When Lerner took office in 1971 as a young technocrat appointed by the country's military junta, he designed a high-tech network of roadways reserved for buses carrying up to 300 passengers each. The system became the main mode of transportation for the city's residents, who now number 2.2 million, racking up over 2 million rides a day. Meanwhile, dense development along the transit routes spared a lot of green space elsewhere. Bus rapid transit systems like Curitiba's have recently been built in Bogot‡, Jakarta, Melbourne, and Los Angeles.

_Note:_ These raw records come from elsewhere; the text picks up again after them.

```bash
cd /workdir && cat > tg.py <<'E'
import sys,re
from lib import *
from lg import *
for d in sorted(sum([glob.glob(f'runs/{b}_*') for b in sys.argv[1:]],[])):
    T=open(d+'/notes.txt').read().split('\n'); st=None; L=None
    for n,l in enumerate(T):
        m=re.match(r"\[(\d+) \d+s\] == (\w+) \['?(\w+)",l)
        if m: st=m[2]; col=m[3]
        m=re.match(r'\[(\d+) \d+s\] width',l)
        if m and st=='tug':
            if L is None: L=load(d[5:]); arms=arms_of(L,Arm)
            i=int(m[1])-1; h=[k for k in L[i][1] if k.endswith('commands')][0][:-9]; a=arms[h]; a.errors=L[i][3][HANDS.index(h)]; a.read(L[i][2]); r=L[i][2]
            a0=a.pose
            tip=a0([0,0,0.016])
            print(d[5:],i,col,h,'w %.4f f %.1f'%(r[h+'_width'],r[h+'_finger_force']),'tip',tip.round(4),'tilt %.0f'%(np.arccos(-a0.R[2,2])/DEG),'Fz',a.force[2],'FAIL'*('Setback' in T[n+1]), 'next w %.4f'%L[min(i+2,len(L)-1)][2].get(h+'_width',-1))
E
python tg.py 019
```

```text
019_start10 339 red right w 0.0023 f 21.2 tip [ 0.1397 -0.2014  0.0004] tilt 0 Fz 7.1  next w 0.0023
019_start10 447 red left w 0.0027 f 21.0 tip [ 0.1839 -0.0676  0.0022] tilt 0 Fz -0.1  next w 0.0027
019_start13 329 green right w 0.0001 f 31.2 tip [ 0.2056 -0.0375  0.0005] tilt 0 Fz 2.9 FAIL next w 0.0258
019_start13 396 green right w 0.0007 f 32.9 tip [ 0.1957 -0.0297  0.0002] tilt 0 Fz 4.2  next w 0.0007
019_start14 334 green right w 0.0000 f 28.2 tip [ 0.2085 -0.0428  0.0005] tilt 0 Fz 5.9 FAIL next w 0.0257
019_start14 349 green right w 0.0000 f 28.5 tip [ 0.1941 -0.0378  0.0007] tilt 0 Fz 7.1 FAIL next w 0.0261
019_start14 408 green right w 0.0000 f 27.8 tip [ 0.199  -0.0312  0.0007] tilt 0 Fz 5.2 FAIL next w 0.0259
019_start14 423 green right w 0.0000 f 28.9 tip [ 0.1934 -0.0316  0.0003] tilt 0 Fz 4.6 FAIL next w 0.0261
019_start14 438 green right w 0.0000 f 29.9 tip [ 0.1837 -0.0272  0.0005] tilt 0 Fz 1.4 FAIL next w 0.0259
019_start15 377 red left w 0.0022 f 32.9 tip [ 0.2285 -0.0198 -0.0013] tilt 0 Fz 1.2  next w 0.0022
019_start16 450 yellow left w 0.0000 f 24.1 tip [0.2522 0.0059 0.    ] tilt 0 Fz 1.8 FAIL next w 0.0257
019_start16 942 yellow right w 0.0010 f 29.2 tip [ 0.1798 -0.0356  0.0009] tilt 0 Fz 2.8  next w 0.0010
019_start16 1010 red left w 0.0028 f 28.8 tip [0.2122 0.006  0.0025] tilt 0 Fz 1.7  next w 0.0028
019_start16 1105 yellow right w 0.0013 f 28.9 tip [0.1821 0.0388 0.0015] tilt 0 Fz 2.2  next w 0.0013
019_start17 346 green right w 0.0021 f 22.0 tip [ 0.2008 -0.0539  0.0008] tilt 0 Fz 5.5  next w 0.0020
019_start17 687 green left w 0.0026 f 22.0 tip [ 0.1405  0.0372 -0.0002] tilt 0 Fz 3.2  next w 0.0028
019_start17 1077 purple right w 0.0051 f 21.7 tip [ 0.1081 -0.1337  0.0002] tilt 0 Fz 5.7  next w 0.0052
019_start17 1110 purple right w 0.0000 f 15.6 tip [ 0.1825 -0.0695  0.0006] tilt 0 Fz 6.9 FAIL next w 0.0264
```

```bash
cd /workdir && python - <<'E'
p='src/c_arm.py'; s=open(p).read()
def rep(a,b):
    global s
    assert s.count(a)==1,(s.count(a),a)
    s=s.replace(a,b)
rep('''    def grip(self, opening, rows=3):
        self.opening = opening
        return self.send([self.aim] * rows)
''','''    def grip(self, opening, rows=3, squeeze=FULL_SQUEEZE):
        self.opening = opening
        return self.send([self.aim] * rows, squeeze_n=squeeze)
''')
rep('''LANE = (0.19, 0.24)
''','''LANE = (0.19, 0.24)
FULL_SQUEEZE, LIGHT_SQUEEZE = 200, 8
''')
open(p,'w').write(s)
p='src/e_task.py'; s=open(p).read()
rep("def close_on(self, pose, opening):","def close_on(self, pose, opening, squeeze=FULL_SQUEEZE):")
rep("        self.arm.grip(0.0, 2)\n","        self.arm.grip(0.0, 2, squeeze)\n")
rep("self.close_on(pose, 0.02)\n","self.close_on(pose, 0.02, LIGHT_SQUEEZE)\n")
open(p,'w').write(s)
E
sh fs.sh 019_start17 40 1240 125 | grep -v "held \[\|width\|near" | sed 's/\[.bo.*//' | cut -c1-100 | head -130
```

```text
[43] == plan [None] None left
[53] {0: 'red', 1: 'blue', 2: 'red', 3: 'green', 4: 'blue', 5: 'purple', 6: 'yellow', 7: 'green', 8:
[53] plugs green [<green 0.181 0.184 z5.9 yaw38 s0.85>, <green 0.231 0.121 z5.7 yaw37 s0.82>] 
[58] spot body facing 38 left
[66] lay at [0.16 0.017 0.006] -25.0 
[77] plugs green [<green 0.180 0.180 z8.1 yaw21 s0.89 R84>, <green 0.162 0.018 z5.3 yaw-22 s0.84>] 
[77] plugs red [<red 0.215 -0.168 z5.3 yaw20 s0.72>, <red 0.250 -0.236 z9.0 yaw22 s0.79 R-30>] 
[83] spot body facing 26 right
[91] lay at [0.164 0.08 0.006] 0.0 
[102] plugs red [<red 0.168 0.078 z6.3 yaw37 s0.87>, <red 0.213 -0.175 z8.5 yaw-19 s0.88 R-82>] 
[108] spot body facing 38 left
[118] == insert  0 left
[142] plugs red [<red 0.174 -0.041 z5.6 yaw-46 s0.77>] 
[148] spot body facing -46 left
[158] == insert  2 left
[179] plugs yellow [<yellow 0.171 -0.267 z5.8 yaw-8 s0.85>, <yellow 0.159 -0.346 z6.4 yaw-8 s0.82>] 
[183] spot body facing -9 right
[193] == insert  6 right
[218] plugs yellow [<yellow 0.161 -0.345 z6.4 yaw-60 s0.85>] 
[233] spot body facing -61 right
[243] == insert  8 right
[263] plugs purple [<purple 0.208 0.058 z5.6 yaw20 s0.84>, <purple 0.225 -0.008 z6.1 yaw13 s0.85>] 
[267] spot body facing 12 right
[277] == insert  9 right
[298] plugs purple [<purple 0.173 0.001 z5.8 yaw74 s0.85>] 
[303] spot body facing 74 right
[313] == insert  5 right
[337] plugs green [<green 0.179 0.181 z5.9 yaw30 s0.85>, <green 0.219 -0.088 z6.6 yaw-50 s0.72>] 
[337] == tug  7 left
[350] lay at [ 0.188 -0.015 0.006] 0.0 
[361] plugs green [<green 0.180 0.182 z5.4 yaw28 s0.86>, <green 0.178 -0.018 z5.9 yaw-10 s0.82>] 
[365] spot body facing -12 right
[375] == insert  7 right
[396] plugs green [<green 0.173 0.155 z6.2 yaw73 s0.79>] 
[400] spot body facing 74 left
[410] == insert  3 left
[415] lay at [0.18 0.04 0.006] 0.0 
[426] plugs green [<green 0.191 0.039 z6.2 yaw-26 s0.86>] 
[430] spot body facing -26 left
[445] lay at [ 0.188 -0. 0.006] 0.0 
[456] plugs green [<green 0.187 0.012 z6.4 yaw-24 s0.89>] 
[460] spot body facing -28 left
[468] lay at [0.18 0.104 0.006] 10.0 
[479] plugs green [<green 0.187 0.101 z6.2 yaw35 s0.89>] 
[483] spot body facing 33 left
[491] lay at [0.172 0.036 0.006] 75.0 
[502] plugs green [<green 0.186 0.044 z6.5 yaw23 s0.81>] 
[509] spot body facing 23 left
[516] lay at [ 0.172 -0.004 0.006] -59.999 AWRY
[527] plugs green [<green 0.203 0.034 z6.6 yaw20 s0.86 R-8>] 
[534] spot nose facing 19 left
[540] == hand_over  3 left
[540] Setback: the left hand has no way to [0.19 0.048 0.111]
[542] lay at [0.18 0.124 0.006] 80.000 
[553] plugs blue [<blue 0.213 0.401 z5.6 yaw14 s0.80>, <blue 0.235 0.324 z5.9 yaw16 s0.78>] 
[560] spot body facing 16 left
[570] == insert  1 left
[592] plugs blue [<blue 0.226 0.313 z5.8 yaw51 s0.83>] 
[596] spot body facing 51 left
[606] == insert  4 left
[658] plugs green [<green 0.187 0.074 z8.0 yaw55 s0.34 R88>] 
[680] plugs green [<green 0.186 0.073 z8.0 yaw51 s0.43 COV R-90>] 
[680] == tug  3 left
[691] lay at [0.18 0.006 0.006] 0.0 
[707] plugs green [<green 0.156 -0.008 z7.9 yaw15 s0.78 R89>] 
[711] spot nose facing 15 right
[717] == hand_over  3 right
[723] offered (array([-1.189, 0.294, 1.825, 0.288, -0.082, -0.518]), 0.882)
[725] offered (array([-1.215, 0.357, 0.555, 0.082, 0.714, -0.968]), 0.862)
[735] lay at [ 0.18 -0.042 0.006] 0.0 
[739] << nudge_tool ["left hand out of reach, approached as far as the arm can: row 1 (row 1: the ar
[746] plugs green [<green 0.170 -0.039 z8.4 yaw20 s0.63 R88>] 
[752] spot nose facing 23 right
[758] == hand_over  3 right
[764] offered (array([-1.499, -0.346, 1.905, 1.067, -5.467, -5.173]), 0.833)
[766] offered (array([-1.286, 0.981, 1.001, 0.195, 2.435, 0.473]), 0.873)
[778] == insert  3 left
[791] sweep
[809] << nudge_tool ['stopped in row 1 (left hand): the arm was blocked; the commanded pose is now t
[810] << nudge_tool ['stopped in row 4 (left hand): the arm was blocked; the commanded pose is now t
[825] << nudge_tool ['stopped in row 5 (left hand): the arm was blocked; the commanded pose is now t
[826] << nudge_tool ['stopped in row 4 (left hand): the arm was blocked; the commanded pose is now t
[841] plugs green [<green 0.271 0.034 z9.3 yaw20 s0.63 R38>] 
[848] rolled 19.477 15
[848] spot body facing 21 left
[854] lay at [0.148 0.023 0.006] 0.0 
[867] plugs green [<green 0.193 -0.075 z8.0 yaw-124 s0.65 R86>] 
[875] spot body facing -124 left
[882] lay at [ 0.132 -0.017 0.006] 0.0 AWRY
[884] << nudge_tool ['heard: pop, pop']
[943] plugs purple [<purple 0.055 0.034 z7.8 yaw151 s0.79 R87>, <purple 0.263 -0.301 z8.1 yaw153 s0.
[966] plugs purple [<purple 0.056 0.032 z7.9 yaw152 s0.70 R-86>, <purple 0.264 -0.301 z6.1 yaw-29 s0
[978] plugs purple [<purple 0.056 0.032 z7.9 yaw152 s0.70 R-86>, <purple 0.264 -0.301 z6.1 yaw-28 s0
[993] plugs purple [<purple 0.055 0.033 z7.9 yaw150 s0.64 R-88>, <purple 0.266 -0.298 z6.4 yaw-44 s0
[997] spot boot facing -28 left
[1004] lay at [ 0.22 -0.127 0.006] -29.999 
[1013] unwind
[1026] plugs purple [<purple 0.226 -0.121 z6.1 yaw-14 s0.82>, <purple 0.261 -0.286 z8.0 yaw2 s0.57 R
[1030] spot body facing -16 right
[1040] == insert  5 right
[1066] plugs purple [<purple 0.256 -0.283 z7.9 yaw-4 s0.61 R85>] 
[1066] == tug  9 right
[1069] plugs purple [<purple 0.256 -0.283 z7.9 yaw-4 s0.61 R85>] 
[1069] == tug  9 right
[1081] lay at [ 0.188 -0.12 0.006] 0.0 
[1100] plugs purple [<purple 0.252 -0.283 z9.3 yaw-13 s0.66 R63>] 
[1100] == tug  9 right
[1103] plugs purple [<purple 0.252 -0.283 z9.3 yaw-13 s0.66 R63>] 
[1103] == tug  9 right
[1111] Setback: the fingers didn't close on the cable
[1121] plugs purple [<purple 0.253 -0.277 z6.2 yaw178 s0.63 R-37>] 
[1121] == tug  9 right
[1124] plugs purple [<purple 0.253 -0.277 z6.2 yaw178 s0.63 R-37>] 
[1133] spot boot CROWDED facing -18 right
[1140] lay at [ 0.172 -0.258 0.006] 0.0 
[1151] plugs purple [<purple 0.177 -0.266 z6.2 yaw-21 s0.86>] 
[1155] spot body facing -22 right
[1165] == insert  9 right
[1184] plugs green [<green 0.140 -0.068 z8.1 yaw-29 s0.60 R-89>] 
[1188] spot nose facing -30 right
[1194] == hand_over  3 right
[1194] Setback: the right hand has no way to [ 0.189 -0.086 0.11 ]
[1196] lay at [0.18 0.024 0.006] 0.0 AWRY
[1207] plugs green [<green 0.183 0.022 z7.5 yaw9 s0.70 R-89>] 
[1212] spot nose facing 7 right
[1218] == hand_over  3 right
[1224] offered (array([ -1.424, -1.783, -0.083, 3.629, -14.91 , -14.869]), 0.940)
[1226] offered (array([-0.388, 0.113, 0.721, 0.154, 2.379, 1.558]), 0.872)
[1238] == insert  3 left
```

Environmentalists have long nurtured a Jeffersonian grudge against cities, saying they are injurious to ecological and human health. They've been written off as indelibly dirty places marred by air and water pollution, poverty, and disease. But as the gathering in San Francisco revealed, that attitude is changing. For many reasons, cities are now often seen as playing a crucial role in environmental improvement.
One simple factor is the world's increasing urbanization. According to the United Nations, 2005 marks the first time in human history that more than half of the earth's population lives in cities, and urban areas consume some three-quarters of the planet's resources. With developed countries living far beyond their ecological means, many now realize that our cities must dramatically reduce their ecological footprints, and fast, if we are to avoid disaster. Three decades after Lerner began his visionary experiment in urban planning, others are adopting his longtime mantra: "The city is not the problem. The city is the solution."